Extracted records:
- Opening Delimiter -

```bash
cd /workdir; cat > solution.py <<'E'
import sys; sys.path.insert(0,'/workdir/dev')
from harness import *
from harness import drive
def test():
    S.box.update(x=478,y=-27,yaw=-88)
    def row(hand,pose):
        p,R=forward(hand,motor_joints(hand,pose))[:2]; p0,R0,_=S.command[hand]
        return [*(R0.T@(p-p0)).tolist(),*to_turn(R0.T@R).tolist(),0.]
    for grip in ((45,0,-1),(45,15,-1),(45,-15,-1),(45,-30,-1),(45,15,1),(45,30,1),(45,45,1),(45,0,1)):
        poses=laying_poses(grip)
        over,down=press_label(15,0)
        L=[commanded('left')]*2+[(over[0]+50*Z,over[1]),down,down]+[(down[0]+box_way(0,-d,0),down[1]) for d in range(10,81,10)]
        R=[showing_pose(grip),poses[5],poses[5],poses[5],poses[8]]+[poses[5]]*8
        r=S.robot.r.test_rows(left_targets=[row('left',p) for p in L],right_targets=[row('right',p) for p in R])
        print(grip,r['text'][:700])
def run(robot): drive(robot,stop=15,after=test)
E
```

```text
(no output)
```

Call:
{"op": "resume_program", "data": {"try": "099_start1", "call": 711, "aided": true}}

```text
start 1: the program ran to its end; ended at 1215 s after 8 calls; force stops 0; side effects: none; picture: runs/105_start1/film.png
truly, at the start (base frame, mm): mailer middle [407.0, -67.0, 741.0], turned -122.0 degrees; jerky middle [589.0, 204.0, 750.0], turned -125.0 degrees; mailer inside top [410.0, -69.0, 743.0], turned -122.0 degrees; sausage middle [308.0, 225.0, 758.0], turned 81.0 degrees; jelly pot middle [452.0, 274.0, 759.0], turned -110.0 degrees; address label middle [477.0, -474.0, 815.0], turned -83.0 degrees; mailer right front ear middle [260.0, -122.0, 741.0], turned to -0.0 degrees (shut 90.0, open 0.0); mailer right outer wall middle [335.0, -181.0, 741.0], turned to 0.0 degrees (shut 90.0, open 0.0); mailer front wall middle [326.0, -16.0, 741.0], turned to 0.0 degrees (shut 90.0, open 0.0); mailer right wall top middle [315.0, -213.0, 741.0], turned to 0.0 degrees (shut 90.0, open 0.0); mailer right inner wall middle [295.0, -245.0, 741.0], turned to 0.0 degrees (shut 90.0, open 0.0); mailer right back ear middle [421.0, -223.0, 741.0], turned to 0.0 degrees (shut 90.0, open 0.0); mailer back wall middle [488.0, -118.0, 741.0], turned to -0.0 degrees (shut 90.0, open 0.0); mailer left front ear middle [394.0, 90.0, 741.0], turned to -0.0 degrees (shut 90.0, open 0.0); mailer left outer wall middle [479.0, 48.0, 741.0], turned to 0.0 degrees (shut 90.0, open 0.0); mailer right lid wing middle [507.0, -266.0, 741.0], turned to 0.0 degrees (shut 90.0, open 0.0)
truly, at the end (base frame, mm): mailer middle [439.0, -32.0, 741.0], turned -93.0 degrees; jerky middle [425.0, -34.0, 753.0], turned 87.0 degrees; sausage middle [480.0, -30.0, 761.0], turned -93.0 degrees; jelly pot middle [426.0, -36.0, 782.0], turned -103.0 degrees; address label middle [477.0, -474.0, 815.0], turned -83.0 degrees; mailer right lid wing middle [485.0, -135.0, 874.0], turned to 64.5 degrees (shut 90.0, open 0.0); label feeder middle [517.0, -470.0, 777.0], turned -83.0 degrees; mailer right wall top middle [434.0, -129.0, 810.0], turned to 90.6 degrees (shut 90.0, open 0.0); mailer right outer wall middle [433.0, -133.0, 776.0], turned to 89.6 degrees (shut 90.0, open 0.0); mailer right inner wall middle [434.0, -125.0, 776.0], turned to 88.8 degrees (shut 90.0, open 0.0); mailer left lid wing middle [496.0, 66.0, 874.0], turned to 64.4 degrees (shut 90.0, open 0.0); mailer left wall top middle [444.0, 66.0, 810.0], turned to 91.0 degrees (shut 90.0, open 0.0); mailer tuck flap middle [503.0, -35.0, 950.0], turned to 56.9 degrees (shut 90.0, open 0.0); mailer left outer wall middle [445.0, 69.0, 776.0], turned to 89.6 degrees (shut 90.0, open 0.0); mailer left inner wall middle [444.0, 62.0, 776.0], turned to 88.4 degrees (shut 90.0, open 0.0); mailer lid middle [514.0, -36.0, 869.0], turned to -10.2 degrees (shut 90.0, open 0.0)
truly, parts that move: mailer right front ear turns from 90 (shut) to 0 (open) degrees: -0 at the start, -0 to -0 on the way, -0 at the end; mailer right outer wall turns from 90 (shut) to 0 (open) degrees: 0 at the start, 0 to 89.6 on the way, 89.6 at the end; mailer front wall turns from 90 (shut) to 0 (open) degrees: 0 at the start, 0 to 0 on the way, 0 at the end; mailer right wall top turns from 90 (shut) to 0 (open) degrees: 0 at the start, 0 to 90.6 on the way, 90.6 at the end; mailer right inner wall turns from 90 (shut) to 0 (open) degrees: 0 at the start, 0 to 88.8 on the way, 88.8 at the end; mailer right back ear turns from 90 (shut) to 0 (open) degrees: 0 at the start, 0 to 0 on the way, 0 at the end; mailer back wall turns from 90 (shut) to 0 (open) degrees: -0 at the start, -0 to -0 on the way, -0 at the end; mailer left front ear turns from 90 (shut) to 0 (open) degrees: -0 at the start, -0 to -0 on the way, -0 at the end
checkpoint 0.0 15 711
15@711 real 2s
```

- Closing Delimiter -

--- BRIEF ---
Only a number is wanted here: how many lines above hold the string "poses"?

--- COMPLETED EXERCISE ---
2